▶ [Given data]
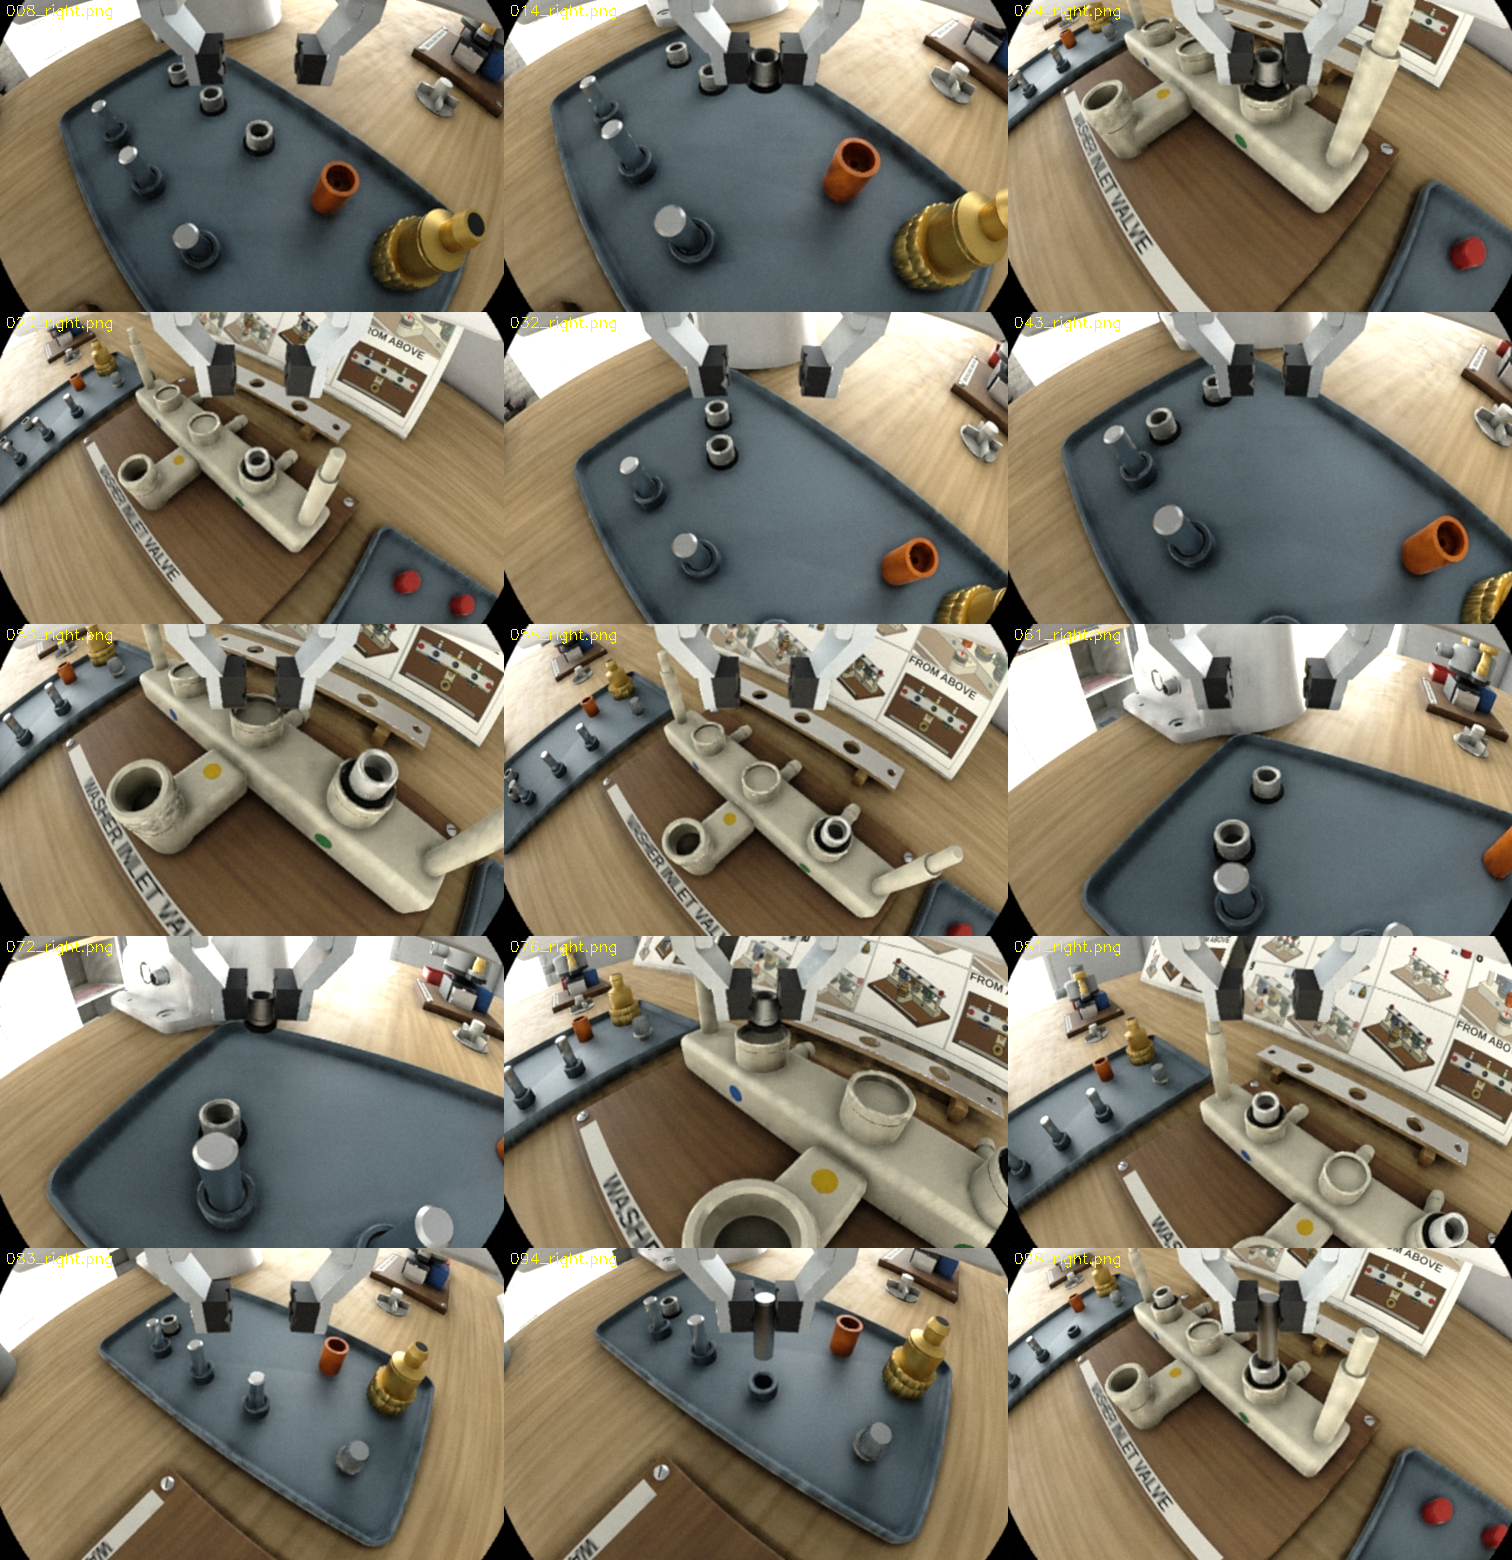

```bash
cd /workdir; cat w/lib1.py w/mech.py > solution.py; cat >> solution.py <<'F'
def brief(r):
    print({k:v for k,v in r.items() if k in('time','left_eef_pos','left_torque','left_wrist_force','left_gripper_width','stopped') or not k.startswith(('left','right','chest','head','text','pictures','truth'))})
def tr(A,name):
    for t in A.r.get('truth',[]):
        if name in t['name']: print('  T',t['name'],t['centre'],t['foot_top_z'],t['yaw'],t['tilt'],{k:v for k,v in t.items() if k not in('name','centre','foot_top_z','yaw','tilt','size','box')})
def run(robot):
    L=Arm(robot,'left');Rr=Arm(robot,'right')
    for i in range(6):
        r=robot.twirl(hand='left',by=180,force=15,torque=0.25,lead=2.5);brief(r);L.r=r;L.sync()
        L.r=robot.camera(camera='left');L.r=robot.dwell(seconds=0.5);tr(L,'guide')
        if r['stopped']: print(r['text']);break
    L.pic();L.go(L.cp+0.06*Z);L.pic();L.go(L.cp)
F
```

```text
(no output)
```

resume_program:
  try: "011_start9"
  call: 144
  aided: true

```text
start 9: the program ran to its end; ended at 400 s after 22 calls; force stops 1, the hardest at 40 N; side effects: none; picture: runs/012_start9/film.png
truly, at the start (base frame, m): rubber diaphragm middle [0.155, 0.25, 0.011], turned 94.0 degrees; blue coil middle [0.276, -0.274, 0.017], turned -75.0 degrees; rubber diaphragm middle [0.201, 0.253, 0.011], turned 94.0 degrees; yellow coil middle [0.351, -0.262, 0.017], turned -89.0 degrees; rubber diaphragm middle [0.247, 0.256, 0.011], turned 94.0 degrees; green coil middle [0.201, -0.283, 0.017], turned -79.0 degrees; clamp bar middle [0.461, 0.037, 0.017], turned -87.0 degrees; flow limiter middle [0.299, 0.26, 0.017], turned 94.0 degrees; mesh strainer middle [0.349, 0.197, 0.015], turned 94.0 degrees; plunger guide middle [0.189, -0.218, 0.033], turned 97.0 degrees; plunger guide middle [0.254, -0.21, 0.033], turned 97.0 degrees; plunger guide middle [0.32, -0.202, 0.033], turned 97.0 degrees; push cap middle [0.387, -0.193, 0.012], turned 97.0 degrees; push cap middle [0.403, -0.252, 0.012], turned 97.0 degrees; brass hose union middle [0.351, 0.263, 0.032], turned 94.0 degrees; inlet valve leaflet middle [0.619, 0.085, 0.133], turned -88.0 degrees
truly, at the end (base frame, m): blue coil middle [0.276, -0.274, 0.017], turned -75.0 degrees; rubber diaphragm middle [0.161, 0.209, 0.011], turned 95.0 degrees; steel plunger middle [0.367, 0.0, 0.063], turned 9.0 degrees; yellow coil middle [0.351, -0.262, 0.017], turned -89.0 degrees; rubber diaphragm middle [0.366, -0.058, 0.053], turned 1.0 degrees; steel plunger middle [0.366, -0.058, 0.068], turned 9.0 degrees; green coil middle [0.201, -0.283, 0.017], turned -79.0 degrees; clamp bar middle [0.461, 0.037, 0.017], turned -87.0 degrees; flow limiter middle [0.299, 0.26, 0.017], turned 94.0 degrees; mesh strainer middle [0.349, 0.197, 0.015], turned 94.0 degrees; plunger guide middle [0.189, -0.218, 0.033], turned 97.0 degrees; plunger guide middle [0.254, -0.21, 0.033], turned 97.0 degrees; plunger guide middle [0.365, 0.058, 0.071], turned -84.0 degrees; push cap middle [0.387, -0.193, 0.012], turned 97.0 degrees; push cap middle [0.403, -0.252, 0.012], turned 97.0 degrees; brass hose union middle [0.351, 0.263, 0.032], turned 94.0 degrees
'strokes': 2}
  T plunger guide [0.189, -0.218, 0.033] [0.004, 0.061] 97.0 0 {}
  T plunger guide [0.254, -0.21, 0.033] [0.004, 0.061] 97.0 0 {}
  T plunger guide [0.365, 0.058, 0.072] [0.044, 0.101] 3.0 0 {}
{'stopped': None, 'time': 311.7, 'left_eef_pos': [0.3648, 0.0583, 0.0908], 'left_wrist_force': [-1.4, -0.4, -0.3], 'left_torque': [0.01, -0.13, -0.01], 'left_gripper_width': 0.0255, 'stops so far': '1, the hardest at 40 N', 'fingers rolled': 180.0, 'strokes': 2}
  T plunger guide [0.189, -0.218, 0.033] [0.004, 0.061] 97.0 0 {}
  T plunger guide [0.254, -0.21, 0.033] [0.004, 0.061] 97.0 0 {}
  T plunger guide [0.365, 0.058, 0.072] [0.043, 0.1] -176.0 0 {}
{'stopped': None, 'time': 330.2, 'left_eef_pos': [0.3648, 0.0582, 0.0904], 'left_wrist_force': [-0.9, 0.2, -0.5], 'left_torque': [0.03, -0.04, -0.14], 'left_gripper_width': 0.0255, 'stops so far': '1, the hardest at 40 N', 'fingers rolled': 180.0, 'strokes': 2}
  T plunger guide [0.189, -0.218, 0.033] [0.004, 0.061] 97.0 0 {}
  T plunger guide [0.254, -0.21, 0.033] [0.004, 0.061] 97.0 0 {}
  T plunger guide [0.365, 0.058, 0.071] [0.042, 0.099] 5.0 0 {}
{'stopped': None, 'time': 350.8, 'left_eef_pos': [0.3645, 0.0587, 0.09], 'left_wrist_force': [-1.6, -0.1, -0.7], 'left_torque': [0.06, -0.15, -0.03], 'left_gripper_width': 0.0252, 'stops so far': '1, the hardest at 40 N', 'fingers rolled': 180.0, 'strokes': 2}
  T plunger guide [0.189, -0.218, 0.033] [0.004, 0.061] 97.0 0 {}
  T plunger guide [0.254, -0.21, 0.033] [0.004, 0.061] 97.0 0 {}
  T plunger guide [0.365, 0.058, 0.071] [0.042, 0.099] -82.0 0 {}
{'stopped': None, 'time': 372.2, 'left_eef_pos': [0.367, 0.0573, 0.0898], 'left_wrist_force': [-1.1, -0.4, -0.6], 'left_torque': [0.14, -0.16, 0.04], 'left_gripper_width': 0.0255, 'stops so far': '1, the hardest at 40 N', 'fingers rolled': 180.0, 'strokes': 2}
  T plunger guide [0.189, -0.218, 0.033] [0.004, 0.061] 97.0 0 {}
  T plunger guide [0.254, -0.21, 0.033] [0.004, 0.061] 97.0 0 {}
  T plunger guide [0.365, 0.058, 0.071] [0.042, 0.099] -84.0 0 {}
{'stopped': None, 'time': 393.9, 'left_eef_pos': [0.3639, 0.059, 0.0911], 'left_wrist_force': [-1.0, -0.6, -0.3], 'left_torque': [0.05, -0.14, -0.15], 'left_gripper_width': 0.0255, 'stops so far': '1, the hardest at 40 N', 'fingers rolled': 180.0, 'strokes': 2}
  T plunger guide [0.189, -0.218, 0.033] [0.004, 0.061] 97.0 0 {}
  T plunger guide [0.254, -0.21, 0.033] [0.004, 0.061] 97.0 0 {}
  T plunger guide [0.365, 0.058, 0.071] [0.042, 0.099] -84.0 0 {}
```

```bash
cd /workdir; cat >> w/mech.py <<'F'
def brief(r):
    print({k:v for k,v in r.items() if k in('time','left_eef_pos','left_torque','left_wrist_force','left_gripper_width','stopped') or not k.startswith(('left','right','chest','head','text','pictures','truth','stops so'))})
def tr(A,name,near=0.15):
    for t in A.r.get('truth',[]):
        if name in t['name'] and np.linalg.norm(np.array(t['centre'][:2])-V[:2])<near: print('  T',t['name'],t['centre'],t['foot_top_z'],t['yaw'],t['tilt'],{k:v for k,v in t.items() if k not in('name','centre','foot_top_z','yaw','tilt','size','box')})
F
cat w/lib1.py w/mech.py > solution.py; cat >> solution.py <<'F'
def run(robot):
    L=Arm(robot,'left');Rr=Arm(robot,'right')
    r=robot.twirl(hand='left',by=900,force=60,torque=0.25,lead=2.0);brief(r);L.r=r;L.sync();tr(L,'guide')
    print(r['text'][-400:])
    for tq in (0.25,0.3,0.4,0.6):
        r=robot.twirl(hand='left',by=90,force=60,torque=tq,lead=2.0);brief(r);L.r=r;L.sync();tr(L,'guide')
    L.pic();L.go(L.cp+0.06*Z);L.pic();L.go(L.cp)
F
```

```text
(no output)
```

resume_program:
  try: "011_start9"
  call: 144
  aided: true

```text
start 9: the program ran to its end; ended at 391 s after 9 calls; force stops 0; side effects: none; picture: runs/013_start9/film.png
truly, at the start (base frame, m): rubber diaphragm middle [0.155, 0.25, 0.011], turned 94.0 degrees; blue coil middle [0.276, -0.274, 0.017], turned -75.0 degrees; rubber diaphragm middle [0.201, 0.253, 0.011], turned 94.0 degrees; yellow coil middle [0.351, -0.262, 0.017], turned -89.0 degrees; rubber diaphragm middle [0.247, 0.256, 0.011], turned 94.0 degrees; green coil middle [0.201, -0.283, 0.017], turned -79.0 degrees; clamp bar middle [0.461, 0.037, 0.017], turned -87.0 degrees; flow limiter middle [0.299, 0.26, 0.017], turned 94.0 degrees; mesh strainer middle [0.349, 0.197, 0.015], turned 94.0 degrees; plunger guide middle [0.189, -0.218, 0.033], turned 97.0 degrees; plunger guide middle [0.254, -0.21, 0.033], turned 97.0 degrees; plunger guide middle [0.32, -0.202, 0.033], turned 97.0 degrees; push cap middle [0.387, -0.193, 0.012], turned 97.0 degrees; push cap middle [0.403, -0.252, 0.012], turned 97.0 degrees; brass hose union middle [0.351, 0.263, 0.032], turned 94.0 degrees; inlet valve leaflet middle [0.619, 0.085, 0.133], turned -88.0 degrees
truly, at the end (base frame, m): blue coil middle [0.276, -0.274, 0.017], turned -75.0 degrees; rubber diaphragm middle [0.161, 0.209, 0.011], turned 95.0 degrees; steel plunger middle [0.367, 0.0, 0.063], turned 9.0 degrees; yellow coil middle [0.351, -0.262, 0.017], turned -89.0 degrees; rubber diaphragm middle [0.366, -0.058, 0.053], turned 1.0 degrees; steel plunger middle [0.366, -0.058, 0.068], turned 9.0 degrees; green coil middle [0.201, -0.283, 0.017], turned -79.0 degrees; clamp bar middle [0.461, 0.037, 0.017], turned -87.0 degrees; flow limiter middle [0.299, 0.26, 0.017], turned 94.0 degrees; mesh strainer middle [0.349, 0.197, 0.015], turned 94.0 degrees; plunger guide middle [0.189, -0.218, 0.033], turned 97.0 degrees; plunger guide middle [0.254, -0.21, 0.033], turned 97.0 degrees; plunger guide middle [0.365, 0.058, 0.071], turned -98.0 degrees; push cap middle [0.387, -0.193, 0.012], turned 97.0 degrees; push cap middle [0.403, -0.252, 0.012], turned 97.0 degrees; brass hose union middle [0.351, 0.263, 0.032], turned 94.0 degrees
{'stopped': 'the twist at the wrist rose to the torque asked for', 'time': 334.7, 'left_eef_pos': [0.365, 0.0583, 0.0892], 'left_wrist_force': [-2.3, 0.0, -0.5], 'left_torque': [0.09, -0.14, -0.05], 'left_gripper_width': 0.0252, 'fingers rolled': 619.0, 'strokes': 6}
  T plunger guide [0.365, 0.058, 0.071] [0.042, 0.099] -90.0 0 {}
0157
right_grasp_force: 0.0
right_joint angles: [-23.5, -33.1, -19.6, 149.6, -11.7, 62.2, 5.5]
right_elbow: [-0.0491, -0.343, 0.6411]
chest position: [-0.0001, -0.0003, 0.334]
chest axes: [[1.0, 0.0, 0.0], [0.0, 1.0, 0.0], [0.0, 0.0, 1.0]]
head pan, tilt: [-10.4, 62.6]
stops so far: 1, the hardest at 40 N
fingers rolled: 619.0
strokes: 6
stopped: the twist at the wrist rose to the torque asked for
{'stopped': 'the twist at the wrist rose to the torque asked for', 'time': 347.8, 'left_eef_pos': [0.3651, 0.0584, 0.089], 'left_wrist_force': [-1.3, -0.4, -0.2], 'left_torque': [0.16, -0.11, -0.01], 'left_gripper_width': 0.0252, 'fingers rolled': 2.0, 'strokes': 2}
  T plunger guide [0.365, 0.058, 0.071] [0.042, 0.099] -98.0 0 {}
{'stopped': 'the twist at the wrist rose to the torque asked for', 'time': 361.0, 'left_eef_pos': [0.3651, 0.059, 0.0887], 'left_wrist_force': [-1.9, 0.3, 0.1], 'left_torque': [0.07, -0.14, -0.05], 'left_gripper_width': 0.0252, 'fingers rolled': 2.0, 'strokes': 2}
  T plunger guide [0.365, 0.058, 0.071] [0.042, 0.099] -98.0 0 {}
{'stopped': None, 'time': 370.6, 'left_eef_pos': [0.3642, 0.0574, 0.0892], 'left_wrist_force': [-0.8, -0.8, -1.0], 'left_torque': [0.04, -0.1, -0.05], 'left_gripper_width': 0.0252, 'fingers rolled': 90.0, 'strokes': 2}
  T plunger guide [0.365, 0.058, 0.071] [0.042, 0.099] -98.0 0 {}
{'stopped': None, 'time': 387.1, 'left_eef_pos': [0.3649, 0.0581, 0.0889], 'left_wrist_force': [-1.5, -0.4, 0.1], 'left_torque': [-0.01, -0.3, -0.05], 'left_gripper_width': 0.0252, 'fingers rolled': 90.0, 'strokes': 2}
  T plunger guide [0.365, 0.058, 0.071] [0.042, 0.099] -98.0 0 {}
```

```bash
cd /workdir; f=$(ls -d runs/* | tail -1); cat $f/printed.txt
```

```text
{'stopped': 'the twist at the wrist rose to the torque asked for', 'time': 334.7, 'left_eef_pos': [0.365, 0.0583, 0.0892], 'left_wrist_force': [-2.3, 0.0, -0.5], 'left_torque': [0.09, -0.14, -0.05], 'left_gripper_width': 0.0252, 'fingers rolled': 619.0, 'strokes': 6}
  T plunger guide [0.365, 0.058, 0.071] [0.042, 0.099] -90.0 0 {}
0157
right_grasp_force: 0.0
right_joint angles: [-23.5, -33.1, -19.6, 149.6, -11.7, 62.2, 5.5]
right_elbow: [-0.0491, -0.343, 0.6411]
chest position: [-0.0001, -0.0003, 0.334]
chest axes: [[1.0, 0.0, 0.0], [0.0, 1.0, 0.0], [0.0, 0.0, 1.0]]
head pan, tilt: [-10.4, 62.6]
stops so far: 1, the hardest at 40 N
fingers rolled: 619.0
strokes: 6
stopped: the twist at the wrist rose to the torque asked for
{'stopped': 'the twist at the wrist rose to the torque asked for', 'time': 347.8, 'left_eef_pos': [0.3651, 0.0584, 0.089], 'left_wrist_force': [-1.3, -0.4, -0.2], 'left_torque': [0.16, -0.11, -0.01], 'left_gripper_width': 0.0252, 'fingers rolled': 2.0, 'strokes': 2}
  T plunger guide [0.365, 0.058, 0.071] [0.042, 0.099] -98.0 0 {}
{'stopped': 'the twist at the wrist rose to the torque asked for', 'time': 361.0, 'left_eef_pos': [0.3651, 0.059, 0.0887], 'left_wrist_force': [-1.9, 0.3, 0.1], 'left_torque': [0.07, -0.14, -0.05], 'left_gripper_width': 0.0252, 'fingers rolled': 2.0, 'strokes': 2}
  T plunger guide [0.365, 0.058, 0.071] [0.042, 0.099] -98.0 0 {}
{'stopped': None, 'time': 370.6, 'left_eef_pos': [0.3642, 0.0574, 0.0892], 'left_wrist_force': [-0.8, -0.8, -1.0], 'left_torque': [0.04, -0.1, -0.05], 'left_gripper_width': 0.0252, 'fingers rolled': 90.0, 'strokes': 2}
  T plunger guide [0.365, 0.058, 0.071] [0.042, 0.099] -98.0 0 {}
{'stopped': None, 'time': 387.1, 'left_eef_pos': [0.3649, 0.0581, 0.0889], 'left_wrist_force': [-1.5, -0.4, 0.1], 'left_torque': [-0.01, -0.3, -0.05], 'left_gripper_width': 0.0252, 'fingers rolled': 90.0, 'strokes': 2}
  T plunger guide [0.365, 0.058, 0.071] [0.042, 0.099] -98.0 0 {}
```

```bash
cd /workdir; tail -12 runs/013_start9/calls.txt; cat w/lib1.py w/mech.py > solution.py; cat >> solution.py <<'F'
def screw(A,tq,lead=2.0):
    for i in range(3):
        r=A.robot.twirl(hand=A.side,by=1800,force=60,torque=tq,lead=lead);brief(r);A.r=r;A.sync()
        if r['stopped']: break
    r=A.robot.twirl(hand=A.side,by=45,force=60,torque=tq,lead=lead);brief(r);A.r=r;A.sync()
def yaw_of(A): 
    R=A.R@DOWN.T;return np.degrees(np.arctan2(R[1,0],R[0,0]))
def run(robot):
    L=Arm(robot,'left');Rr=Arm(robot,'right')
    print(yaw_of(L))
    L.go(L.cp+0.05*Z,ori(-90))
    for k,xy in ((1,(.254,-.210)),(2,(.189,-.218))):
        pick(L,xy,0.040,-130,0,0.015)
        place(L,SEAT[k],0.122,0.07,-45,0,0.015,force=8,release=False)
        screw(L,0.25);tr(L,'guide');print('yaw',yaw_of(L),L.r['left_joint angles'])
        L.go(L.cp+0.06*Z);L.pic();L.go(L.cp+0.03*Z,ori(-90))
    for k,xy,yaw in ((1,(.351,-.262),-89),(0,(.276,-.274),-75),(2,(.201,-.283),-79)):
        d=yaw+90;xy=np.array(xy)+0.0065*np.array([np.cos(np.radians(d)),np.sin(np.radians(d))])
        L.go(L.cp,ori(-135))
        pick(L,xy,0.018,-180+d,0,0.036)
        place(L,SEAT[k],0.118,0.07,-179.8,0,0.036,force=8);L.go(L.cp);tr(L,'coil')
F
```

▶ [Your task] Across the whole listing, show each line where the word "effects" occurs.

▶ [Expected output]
start 9: the program ran to its end; ended at 400 s after 22 calls; force stops 1, the hardest at 40 N; side effects: none; picture: runs/012_start9/film.png
start 9: the program ran to its end; ended at 391 s after 9 calls; force stops 0; side effects: none; picture: runs/013_start9/film.png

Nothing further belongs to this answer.